This Week

Can’t Look Away

Lines via Shutterstock

Every Friday we take a look back at the week’s headlines, centering on a theme we’ve singled out as particularly important. This week, we would rather not have known that Assad is sending YouTube videos to his wife’s iPad that mock the attack on Homs. And we’d rather be told young designers were being creative in India for a reason greater than money. But the best headlines are often the ones we know seem painful, sad, or ridiculous—ones that provoke our mashochistic tendencies and the inability to look or click away.

Guardian reads cache of Assad’s emails, finds him mocking reforms, exchanging YouTube videos with his wife:

They appear to show the president’s wife spending thousands of dollars over the internet for designer goods while he swaps entertaining internet links on his iPad and downloads music from iTunes.

“Dawn of design” found in India, though skilled young people prefer to be artists “for money and glory”:

India is now emerging into a new consumer society where the drab products, poor quality and inefficiencies of its pre-1991 controlled economy are becoming less acceptable.

Thirty-one notes on the case of the “crazy” athlete:

Examples of the “crazy” athlete include Ron Artest/Metta World Peace, Mario Balotelli, Dennis Rodman, Mike Tyson, Zlatan Ibrahimovic, Milton Bradley, Randy Moss.

Report from an HR worker:

Best candidate ever? Bleeding through shredded tights and positively reeking of alcohol. Then she excused herself for a moment to smoke a cigarette outside my office. Ladies and Gentlemen, the rare interview trifecta of poor judgment!

Amnesty identifies 31 forms of torture presently used in Syria, on a scale not seen in decades:

The torture meted out to those arrested on suspicion of opposing the government has generally followed a set pattern, says the Amnesty International report, titled “I wanted to die’: Syria’s torture survivors speak out.”

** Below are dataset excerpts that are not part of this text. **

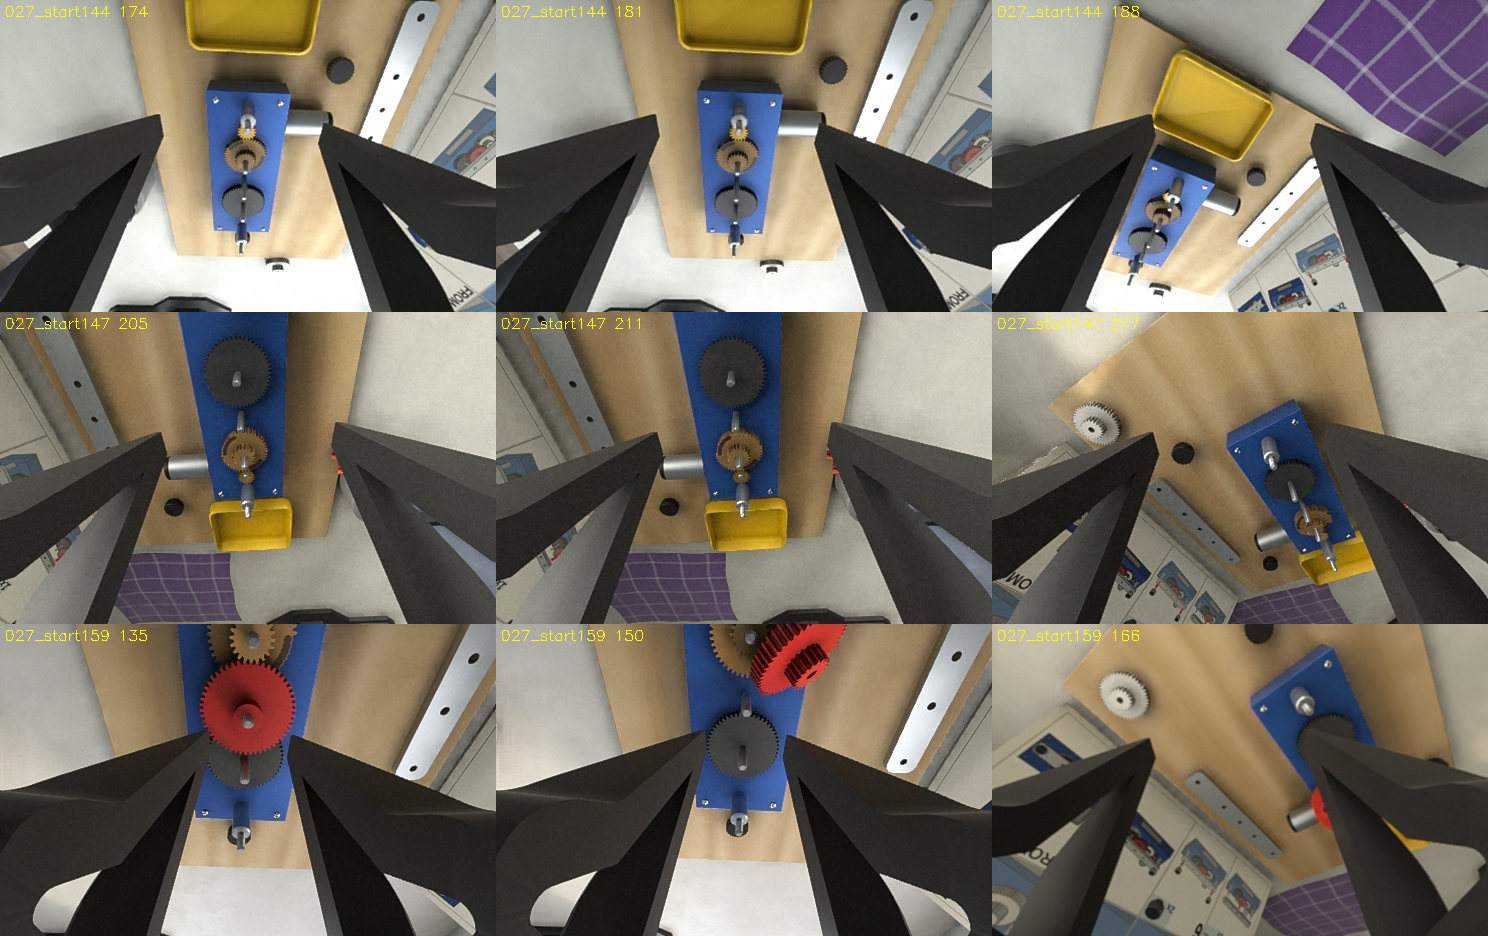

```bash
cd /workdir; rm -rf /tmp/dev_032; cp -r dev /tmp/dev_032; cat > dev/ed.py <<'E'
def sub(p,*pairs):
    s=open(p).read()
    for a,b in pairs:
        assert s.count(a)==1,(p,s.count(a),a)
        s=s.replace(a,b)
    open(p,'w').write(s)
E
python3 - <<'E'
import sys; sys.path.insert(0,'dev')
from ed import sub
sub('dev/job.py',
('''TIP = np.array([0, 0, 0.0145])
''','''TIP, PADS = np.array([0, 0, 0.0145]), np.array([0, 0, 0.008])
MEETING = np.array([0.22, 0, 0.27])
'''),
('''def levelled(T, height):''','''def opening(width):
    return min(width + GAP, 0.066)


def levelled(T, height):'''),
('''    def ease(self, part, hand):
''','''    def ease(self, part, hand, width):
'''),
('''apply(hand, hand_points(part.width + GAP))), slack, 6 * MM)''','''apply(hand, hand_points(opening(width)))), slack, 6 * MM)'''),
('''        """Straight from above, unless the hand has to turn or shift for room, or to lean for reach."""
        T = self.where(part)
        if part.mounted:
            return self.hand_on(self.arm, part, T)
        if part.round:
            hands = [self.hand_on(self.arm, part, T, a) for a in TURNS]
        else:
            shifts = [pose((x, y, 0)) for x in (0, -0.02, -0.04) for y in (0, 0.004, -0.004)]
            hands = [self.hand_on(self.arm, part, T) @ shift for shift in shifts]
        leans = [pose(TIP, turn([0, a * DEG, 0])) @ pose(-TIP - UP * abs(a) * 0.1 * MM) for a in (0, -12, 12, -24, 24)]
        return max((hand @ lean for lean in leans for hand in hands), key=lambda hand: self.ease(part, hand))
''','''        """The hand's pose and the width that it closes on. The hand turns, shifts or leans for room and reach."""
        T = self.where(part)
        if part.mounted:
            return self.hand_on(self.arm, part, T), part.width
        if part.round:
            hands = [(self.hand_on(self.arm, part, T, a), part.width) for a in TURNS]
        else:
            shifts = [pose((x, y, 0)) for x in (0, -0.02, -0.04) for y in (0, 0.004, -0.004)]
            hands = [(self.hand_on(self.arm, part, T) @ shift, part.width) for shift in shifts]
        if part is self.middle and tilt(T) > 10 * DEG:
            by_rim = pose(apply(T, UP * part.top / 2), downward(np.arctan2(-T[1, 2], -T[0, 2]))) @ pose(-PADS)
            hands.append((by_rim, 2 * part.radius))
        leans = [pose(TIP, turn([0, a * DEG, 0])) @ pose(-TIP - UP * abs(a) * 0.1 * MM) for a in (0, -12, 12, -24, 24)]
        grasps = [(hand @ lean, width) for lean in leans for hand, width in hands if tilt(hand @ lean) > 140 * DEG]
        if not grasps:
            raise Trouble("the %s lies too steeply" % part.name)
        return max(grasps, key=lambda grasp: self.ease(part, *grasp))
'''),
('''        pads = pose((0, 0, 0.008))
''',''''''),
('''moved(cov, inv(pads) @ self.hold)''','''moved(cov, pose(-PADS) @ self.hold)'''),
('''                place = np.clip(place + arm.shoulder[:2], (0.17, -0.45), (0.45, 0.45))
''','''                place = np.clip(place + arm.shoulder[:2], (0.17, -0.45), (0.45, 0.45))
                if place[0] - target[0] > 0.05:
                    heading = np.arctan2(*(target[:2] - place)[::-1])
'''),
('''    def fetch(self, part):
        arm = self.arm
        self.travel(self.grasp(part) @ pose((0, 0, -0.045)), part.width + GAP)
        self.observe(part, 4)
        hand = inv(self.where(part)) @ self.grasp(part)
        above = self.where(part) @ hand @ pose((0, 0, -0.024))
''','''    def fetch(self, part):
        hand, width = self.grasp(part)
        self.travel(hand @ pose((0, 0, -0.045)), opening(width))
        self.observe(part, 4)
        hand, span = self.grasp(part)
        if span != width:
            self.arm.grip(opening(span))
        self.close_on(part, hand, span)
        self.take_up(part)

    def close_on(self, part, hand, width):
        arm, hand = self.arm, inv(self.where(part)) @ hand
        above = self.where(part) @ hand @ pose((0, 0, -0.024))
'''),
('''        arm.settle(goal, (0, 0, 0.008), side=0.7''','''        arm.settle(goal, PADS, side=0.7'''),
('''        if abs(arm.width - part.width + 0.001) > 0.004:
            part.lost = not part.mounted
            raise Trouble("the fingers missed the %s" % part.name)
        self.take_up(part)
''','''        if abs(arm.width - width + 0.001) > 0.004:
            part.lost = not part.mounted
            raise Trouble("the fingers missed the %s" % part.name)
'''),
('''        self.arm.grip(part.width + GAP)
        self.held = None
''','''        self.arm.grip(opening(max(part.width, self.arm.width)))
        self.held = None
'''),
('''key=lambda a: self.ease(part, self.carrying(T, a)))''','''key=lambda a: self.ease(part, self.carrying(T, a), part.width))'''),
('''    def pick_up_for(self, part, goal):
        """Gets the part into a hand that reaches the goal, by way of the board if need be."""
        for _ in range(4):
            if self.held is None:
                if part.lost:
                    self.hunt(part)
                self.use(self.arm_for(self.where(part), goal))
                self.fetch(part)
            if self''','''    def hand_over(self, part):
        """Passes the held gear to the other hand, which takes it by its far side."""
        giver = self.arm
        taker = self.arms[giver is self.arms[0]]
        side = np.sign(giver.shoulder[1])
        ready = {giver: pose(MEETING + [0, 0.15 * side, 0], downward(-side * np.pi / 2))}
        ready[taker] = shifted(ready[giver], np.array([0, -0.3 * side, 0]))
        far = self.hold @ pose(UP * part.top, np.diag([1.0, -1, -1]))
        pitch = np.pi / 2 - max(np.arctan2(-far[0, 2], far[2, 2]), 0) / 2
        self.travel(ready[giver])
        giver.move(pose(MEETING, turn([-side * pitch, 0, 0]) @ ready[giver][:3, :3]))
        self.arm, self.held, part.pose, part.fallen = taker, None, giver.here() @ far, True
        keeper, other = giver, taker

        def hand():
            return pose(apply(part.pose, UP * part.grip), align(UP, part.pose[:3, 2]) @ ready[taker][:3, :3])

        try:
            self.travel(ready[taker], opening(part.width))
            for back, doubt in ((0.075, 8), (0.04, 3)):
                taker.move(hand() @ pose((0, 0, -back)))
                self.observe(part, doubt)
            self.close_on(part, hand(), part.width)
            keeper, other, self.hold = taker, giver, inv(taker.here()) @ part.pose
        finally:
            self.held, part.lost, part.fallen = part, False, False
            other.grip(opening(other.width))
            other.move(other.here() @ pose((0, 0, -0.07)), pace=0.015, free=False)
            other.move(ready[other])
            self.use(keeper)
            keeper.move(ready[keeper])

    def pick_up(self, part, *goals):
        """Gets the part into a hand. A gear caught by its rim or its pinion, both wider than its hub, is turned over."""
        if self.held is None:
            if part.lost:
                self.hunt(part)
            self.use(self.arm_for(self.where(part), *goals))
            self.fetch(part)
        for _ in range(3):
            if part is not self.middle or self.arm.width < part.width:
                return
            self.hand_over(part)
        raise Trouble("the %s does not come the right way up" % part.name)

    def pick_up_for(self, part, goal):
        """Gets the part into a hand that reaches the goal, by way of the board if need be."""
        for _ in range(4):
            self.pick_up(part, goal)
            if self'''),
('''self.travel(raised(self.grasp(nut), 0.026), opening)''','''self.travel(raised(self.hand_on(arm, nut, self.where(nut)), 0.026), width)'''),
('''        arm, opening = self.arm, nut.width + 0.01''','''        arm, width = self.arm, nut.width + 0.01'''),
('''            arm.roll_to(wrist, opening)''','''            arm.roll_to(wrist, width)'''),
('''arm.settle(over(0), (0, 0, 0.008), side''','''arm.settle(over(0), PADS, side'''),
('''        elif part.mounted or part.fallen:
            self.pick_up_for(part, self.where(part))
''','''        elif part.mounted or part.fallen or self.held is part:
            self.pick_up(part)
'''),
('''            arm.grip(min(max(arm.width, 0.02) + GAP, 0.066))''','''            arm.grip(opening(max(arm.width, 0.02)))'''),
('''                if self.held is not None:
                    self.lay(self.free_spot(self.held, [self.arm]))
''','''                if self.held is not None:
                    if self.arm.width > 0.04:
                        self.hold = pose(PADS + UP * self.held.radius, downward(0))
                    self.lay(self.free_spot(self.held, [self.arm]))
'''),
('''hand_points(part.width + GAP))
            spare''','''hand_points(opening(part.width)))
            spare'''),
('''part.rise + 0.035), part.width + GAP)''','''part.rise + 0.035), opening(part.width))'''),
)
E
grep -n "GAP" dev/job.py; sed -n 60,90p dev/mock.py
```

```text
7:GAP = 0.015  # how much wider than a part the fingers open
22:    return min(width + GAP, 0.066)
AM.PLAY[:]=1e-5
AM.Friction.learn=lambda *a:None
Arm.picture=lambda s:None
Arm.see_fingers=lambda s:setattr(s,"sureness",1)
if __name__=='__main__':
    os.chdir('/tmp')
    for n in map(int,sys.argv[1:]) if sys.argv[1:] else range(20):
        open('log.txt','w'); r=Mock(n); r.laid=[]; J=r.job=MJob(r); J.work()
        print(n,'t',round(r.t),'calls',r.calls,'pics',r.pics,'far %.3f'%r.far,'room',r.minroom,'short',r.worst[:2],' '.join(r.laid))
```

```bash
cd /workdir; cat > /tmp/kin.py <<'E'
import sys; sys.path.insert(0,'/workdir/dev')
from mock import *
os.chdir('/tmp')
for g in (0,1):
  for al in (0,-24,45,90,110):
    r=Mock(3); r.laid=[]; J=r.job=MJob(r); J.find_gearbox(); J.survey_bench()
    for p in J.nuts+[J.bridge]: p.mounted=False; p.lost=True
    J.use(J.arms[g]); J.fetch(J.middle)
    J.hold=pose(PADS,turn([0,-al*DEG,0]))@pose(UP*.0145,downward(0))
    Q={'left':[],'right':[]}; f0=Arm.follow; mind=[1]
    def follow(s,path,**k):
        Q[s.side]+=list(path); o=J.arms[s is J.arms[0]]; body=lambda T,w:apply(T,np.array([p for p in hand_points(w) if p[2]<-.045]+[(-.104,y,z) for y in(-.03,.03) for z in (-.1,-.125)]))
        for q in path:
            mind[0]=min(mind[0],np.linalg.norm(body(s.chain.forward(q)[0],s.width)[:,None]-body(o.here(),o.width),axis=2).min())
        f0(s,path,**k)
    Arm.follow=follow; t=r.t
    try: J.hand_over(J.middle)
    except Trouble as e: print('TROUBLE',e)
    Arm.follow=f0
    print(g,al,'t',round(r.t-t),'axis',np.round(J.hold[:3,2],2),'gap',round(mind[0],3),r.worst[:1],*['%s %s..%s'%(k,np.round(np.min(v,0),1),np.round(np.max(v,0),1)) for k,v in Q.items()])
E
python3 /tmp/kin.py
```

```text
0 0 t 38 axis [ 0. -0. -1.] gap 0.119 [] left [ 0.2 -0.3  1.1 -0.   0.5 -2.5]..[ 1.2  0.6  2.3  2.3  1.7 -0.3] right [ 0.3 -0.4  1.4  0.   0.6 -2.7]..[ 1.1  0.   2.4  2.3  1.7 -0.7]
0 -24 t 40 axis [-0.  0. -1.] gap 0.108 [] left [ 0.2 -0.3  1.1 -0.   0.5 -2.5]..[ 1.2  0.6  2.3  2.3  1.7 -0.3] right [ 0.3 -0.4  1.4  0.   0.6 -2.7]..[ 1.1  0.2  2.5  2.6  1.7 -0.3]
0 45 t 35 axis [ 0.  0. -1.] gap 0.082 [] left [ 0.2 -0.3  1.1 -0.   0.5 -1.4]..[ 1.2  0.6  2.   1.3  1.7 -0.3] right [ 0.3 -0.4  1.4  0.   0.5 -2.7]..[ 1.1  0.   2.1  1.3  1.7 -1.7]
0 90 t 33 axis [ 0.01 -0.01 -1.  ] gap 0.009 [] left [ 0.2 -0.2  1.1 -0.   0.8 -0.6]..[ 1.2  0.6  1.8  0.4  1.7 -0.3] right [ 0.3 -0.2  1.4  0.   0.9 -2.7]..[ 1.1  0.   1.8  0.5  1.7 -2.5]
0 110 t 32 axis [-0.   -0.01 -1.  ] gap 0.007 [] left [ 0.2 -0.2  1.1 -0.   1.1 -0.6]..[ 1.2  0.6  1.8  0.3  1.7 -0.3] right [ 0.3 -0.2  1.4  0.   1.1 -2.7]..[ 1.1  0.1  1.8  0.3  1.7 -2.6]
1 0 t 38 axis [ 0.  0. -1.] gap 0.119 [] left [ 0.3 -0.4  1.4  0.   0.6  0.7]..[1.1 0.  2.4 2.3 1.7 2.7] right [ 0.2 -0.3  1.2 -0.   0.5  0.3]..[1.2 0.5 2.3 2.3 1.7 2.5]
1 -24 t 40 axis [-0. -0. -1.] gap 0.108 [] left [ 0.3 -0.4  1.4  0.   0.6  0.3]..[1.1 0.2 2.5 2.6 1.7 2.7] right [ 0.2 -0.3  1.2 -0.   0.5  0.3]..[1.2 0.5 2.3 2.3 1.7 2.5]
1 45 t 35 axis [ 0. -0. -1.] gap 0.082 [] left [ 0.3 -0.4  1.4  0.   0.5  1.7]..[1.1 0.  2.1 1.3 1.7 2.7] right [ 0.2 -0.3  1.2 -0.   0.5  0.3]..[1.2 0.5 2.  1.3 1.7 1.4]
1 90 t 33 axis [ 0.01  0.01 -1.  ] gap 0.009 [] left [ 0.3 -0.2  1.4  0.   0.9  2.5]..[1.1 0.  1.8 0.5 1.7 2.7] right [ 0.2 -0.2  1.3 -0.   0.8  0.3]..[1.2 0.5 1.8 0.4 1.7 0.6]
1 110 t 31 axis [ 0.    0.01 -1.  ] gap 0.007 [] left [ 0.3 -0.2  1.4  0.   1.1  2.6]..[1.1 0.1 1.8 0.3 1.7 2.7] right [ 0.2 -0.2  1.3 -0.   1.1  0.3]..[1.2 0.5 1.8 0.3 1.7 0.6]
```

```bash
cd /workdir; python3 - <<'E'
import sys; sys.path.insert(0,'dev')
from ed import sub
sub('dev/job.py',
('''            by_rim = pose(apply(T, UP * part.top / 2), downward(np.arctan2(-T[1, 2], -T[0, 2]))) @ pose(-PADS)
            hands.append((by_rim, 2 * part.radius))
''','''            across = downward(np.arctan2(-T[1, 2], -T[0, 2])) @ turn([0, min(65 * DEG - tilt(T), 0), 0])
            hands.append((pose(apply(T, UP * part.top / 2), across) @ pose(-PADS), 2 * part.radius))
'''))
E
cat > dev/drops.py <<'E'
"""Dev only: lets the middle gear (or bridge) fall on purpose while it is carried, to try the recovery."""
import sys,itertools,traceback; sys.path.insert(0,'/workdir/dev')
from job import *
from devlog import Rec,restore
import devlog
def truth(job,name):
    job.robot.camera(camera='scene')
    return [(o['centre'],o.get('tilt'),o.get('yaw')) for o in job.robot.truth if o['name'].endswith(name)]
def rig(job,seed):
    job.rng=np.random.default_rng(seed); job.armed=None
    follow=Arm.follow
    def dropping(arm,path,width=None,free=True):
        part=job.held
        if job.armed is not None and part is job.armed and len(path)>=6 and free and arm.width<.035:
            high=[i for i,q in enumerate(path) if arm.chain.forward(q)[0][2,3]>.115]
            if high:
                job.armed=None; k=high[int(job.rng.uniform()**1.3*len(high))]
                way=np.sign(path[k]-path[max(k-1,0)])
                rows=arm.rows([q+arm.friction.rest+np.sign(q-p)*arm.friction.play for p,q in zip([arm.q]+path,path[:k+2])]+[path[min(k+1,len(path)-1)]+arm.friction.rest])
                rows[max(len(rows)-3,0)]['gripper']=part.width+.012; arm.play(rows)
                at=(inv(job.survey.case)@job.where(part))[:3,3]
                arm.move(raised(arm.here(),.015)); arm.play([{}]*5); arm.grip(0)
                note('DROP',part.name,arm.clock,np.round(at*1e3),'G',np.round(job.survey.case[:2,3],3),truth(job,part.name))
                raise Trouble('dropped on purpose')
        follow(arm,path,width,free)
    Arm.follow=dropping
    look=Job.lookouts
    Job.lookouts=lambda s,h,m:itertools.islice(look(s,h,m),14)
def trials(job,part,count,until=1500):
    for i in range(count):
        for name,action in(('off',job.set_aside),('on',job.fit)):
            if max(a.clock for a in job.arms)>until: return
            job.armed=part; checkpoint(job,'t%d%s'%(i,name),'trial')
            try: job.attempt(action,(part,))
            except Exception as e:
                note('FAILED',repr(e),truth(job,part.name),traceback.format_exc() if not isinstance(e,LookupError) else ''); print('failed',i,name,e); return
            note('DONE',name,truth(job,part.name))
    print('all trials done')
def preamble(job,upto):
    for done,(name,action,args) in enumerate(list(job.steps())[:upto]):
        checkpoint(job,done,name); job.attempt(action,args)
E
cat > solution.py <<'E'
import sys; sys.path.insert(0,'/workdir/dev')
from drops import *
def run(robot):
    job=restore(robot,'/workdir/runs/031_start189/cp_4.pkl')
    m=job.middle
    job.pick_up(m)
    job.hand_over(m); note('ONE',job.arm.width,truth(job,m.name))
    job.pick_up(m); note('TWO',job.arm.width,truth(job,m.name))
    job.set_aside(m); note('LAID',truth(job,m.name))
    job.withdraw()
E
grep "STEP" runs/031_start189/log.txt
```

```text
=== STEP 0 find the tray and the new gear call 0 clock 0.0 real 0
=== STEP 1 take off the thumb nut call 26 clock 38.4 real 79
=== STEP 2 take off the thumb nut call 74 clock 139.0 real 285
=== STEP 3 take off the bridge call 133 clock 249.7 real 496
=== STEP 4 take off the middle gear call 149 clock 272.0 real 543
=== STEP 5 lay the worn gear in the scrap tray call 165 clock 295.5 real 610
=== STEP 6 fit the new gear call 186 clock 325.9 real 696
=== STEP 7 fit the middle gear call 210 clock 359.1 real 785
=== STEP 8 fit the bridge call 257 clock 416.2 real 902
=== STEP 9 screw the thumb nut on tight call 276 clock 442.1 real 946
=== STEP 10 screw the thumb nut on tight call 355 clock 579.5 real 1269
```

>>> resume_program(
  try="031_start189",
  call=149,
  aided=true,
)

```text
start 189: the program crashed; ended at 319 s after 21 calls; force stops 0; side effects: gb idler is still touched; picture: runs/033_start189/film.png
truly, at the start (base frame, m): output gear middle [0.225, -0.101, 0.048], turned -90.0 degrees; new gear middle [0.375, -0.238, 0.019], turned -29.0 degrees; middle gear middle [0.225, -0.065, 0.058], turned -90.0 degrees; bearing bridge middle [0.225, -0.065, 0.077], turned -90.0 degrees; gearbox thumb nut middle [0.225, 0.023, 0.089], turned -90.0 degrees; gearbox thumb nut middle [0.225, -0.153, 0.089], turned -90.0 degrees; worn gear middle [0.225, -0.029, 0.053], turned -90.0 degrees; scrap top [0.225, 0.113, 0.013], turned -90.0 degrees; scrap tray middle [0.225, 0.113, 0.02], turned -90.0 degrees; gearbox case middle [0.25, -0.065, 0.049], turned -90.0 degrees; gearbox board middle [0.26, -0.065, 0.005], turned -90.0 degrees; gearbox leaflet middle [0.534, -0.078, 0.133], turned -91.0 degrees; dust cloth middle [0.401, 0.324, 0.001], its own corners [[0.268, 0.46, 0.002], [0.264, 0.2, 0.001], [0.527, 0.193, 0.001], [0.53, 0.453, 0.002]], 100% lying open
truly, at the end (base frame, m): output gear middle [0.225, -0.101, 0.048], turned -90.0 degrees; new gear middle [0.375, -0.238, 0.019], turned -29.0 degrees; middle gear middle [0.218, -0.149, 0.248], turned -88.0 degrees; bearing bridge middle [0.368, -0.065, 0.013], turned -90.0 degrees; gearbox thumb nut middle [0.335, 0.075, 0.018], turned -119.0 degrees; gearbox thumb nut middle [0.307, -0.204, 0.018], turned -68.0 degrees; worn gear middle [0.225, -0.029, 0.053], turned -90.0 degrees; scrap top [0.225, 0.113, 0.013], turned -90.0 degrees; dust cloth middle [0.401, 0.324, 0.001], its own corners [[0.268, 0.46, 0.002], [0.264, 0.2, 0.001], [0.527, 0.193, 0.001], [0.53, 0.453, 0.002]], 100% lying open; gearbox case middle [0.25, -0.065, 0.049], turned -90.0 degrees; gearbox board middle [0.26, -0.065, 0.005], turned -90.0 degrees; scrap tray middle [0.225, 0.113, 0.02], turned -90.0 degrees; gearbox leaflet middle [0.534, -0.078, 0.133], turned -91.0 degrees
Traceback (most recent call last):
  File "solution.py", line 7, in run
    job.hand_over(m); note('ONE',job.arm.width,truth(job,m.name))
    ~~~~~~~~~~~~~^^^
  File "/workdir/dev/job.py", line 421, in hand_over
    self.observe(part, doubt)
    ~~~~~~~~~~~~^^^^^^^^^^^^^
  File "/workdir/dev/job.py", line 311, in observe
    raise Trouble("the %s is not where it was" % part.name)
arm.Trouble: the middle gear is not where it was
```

For sale: prison-cell upgrade; your doctor’s cellphone number; the right to pollute:

We live in a time when almost everything can be bought and sold. Over the past three decades, markets—and market values—have come to govern our lives as never before. We did not arrive at this condition through any deliberate choice. It is almost as if it came upon us.

Three months shy of its 10th birthday, the Hague’s International Criminal Court hands down its first verdict:

Against the 5m death toll and untold victims of rape, arson and looting, the charges were narrow. Nonetheless the unanimous ruling is a victory for international justice and for Mr Lubanga’s myriad child victims.

Horror stories from the world of online dating:

My online date was eight-and-a-half months pregnant. She never mentioned that prior to our meeting. True, I swear. My first words on our date were: ’Pardon me, but are you pregnant?’

The original Walter Kirn GQ essay on business travelers that became Up in the Air:

The only people who sympathize, they say, are others who’ve been to the front and know the life. That’s what they call it: the life. It’s soldier talk.

We’ve come to think of madness as some regrettable and essentially random byproduct of combat instead of an intrinsic part of it.